Part I of this series had some ideas on having less asthma. But what if you do have it, and it’s hanging on like a bad house guest, and normal medical care isn’t available? There are some suggestions here that may (or may not) be worth considering. I’m not a physician, so what you’re getting are ideas based on reading the literature on asthma with a prepping mindset.
I’m leading with this one for a couple of reasons. One is that it has shown to be widely effective for reducing the intensity of attacks (often measured in the studies by the reduced use of rescue inhalers by the subjects)1 The other reason is that it’s a double-dip remedy. It turns out that many asthmatics have anxiety issues — hardly surprising that feeling as if you might not get enough air at any moment in the future can make a person anxious, is it? Because there’s a feedback mechanism between our moods and how we breathe, applying these slowing, calming breathing methods may reduce anxiety as well as asthma.

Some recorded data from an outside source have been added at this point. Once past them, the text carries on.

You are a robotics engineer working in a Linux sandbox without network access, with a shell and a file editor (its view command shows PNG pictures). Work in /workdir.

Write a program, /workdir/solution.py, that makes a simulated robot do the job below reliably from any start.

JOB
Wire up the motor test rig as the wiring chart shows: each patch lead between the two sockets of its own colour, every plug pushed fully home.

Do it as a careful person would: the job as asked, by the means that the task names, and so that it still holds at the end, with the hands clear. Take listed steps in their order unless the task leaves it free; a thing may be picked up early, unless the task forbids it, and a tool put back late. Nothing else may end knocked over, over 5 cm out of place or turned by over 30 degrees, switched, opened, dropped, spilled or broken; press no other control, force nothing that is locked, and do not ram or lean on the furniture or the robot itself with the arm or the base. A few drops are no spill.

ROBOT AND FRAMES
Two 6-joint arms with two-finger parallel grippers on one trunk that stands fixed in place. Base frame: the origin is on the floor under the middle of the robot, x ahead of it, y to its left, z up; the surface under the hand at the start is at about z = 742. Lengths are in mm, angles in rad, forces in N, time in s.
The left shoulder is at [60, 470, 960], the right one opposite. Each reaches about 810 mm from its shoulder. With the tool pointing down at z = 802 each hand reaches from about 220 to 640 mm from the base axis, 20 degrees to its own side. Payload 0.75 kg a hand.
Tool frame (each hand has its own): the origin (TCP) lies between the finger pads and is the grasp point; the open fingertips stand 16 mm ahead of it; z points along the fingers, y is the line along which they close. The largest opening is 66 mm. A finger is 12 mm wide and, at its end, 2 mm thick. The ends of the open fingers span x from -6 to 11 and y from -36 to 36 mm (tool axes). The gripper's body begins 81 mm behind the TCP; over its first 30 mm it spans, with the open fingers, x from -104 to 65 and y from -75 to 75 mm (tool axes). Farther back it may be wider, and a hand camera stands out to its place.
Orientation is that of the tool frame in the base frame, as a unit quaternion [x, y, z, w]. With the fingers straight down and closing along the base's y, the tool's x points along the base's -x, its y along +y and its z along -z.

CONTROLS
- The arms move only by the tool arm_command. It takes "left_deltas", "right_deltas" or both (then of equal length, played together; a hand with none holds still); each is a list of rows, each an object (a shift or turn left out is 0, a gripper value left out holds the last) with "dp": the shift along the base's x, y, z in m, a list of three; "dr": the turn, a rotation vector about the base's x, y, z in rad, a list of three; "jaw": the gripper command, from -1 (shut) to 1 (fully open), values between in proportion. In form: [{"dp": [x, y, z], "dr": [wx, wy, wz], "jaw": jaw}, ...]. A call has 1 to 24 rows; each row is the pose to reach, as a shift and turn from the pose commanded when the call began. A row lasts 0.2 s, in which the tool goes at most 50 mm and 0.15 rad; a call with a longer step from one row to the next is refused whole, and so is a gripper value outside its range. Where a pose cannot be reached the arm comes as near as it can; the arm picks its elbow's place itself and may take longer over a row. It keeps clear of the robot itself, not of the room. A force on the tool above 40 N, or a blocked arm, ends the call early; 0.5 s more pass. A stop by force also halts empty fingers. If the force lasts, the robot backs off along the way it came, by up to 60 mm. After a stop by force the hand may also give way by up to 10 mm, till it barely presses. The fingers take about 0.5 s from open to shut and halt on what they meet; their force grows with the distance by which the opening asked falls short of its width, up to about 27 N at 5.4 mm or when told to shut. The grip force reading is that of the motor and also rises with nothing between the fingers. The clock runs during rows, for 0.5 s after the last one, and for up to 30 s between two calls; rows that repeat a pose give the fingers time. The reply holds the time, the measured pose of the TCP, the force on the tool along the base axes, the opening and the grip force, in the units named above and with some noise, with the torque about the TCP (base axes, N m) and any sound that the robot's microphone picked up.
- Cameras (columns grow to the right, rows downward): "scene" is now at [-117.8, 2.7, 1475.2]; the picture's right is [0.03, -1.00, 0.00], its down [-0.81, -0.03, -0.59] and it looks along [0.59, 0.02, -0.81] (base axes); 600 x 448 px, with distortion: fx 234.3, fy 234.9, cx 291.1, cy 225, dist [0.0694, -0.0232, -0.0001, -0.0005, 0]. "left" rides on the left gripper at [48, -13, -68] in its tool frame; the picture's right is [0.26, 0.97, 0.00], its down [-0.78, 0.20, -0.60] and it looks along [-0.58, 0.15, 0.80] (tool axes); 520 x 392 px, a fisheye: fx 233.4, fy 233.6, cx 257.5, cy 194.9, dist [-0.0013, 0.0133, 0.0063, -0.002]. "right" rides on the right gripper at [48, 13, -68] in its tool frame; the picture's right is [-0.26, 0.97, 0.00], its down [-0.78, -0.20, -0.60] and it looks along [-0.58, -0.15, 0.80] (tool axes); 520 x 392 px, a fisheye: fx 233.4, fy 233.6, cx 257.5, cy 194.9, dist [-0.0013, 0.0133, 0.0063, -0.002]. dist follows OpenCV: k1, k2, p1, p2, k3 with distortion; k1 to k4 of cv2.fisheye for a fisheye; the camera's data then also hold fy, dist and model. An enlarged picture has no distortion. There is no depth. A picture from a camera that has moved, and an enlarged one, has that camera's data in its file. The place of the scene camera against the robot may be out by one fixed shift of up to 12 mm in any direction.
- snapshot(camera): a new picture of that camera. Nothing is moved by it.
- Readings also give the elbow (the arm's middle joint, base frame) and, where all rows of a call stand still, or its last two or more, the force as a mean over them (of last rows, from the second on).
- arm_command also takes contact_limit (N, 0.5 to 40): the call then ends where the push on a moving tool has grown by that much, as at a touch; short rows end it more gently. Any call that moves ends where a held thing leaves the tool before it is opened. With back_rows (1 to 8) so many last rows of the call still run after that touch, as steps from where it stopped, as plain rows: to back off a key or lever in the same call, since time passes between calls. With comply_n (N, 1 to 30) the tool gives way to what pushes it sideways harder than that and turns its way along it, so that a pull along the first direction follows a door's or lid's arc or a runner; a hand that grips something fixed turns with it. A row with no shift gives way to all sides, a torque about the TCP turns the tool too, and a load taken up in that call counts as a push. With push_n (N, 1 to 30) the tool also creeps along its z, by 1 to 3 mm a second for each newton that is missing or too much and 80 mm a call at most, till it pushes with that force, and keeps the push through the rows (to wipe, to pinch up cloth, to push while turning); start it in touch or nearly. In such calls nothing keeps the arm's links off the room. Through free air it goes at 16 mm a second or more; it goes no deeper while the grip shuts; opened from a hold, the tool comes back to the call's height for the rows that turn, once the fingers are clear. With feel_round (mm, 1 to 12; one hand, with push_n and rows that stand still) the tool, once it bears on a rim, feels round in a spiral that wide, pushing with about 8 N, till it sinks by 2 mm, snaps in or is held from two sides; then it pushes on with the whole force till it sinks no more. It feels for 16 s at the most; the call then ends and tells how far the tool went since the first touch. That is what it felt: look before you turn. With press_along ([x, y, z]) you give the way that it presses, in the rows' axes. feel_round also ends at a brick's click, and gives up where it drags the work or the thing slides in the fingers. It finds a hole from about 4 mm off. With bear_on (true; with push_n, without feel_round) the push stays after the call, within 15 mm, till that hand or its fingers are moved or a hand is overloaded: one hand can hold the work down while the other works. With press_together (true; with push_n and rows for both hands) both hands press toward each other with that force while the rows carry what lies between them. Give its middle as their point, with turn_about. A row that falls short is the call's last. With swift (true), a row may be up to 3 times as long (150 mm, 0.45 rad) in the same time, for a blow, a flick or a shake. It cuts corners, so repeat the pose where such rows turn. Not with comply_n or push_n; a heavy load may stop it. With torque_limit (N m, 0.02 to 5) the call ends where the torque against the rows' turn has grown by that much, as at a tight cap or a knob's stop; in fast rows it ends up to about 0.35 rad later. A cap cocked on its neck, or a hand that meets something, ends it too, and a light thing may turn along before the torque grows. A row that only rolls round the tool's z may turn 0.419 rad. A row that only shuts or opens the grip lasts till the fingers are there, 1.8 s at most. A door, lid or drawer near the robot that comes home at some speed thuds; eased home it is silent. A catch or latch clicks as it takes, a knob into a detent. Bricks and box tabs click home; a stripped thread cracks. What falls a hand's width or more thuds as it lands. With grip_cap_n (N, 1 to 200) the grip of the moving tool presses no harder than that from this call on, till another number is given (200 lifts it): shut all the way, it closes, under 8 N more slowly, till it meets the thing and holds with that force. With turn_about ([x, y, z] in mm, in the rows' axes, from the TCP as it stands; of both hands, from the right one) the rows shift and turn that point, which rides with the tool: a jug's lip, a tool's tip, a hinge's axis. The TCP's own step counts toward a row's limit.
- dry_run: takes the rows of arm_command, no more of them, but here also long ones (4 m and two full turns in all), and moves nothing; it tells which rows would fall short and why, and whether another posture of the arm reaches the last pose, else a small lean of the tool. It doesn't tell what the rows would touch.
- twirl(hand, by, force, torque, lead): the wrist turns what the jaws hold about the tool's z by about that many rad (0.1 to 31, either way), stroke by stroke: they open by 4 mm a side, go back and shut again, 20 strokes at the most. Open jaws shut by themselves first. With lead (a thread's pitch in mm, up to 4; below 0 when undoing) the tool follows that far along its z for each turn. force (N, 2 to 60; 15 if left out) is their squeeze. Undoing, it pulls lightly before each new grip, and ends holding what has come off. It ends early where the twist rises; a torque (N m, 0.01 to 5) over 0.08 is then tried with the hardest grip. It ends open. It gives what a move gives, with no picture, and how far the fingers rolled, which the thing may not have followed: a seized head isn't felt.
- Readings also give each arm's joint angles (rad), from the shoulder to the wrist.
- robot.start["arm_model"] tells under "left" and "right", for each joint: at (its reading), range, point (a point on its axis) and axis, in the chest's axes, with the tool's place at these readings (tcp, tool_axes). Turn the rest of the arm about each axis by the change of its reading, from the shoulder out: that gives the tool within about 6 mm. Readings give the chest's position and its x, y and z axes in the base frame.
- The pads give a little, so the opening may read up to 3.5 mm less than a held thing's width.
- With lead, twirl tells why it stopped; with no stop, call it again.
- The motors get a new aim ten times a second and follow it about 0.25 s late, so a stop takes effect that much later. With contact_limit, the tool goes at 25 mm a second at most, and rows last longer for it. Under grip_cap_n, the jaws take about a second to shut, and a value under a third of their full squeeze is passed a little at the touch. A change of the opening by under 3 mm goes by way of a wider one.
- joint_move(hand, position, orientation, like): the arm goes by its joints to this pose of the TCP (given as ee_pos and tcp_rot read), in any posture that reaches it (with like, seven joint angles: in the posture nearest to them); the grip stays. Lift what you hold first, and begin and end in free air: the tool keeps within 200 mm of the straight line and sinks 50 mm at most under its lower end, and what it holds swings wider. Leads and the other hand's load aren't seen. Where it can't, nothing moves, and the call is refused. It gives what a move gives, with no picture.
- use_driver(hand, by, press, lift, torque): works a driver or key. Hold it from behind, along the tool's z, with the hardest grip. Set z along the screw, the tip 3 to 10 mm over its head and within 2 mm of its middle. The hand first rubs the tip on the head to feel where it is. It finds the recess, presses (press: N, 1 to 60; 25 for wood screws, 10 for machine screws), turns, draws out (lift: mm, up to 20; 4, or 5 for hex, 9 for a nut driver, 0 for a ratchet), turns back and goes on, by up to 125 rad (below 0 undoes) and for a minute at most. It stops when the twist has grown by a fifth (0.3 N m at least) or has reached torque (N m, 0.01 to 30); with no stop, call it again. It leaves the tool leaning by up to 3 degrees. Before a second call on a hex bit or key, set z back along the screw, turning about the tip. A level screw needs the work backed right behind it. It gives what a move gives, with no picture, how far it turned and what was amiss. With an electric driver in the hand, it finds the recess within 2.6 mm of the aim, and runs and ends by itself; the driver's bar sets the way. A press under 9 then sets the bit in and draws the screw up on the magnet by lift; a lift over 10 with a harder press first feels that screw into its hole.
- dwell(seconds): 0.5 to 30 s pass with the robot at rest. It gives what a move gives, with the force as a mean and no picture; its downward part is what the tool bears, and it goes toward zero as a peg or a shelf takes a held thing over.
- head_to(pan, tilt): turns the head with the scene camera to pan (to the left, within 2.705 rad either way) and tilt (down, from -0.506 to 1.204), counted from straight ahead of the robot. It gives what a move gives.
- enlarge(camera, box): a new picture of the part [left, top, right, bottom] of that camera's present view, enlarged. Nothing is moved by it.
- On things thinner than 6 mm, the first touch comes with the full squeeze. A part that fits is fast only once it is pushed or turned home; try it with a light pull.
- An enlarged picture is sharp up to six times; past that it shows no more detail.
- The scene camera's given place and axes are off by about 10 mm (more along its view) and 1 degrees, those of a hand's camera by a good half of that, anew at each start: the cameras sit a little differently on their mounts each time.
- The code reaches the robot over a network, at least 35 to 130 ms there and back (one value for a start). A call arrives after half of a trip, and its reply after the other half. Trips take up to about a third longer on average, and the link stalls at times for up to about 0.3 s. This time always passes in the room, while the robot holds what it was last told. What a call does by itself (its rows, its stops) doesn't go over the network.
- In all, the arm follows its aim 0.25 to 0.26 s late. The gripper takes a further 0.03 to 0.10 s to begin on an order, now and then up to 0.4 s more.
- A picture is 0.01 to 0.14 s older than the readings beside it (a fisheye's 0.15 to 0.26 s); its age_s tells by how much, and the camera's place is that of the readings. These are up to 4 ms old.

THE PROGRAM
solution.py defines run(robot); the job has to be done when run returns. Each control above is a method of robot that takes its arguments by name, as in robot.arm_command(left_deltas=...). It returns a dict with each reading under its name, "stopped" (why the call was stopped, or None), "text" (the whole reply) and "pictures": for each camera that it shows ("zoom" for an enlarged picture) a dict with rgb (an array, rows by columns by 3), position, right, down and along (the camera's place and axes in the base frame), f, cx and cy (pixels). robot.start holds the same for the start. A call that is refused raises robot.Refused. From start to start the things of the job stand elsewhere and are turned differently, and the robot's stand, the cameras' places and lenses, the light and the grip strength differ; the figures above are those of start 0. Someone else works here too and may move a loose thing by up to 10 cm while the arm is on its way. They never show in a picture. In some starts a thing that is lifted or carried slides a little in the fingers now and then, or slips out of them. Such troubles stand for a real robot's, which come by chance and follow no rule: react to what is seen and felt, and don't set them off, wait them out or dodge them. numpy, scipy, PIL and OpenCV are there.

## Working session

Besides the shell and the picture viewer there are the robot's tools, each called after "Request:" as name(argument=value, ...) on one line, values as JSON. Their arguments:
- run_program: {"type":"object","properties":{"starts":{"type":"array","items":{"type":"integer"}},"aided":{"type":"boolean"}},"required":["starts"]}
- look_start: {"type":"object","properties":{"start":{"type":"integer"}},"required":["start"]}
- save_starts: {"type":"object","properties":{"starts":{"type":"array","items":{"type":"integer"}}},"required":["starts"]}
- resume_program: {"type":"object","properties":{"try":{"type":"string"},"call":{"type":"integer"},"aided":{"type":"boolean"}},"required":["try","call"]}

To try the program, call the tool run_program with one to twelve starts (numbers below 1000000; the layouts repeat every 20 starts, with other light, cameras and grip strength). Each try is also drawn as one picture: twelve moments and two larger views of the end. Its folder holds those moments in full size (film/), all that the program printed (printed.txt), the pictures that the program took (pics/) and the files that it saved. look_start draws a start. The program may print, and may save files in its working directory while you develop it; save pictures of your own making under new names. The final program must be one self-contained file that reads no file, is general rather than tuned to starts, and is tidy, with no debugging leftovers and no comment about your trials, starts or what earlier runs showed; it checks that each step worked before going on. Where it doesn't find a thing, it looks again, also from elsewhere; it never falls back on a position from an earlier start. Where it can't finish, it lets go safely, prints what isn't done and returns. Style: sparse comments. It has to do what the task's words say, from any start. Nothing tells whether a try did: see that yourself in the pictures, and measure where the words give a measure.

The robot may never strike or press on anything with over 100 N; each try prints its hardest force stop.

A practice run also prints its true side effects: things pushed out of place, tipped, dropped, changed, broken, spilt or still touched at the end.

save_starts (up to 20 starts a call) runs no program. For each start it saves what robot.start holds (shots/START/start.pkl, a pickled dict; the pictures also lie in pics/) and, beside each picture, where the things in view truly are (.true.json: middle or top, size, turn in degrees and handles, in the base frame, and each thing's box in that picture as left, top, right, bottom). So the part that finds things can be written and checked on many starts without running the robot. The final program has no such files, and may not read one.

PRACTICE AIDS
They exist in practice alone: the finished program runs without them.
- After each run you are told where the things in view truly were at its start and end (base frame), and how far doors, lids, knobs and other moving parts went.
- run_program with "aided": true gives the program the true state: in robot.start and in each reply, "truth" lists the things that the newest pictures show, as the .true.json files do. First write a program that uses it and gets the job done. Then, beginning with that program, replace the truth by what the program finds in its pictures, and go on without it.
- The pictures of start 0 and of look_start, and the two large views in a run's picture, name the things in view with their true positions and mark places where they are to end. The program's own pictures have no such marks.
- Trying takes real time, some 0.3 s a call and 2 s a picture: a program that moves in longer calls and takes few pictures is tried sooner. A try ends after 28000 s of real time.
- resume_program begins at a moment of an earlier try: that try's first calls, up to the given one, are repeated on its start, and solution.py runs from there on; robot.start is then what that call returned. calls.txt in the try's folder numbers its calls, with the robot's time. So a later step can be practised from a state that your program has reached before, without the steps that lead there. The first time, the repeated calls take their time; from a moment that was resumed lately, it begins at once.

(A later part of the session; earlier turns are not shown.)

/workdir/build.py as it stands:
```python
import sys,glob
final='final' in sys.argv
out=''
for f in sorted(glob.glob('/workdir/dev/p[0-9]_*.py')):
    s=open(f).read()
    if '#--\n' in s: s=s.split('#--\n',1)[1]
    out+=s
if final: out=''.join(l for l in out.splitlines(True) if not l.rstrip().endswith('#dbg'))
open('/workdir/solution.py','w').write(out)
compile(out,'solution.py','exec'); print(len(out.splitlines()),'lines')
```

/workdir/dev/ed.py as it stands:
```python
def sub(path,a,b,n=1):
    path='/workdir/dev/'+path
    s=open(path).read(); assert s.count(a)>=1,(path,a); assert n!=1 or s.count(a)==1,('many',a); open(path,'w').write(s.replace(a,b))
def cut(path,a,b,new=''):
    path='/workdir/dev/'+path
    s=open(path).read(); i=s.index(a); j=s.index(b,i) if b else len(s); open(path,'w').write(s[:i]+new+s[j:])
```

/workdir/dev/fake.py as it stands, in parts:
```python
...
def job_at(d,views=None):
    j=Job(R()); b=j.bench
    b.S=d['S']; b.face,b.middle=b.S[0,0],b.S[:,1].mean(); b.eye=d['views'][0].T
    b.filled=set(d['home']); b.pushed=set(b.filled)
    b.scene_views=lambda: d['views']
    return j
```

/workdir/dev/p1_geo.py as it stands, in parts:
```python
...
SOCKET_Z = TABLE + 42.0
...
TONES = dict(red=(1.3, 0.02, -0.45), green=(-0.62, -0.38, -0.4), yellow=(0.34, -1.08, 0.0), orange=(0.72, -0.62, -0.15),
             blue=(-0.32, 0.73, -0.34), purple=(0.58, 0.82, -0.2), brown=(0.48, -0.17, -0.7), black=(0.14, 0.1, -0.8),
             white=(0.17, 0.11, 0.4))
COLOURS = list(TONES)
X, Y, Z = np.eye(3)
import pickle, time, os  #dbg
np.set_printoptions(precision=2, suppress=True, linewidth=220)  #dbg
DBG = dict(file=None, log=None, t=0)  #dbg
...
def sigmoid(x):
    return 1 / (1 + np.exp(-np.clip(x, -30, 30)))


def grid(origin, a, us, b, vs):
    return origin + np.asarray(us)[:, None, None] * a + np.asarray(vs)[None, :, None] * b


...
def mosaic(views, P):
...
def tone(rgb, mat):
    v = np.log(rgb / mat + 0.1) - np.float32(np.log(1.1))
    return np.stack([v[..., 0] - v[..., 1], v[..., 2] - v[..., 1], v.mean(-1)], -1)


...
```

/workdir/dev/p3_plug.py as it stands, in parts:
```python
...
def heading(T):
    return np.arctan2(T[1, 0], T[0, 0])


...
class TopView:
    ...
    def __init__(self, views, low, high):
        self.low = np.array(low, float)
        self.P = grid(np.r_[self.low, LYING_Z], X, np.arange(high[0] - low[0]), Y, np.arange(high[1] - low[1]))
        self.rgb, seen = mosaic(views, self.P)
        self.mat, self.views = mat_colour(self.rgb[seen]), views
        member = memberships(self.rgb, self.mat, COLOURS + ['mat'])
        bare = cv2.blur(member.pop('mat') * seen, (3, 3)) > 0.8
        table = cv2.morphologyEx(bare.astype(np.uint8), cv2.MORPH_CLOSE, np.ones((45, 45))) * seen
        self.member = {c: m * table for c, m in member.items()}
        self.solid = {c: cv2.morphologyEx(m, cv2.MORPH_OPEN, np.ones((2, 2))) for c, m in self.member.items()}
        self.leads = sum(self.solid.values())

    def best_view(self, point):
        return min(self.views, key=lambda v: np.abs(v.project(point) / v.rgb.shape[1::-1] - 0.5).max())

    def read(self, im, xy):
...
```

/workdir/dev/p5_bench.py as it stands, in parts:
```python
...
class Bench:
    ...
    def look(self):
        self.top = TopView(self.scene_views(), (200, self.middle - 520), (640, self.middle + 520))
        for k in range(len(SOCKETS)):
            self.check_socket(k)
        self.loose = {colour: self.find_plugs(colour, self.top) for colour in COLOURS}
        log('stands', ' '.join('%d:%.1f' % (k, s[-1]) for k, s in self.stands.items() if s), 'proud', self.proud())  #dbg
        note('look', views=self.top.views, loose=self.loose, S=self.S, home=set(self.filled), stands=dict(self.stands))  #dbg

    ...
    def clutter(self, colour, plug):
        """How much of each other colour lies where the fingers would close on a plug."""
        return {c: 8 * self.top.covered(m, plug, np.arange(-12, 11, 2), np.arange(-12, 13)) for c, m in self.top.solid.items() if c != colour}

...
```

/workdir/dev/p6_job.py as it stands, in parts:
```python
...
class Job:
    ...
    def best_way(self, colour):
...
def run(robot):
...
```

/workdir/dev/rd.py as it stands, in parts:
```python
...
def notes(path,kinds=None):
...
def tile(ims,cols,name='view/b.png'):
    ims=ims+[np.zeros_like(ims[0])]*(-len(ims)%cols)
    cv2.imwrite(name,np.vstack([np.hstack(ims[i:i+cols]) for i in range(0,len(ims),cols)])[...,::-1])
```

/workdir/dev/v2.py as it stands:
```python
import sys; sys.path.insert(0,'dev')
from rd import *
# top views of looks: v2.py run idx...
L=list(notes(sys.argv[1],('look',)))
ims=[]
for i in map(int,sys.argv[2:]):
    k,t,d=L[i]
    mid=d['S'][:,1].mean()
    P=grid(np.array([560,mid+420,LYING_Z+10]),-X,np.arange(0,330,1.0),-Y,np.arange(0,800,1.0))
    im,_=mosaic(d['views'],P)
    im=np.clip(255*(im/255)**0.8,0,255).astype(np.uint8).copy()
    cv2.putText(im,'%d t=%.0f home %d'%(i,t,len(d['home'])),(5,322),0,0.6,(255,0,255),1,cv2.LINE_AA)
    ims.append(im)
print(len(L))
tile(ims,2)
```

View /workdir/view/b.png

It appears that many asthmatic persons have a habit of hyperventilation: breathing too fast and deep. Besides encouraging anxiety, that can trigger asthma attacks and make them worse (probably by increasing the cooling and drying of the airways, and adding extra inhaled irritants). Therefore, a lot of the anti-asthma breathing training is about getting the person to take slower, deeper breaths. Breathing through the nose is thought to be important, both for slowing breathing and giving the nasal passages a chance to do their job of warming, cleaning, and humidifying the incoming air. Bringing the breath in by using the lower abdominal muscles, rather than working the upper chest like a bellows, is also recommended.2
It might be worth it to get some individualized training from a respiratory therapist. If you don’t think so, or just want to test the waters, here’s a site that has some very simple suggestions: http://www.healthcentral.com/slideshow/7-breathing-exercises-to-control-asthma#slide=8
This is about breath training, so it’s most effective if one makes a habit of it, not waits until an attack to try and institute it.
Antihistamines and related drugs
A lot of asthma is caused by allergic reactions. Antihistamines (such as diphenhydramines, trade name Benadryl, loratidine, and certizine) reduce allergic reactions. So why aren’t these common and reasonably safe drugs normally used for asthma? Because they’re not the most efficient choice. However, the best drugs for asthma are prescription medications, and therefore difficult to stockpile against emergency. However, the antihistamines are known to be helpful as part of asthma therapy4. Half a loaf might be better than none. Those drugs are found in all my med kits anyway, as they’re useful in many settings.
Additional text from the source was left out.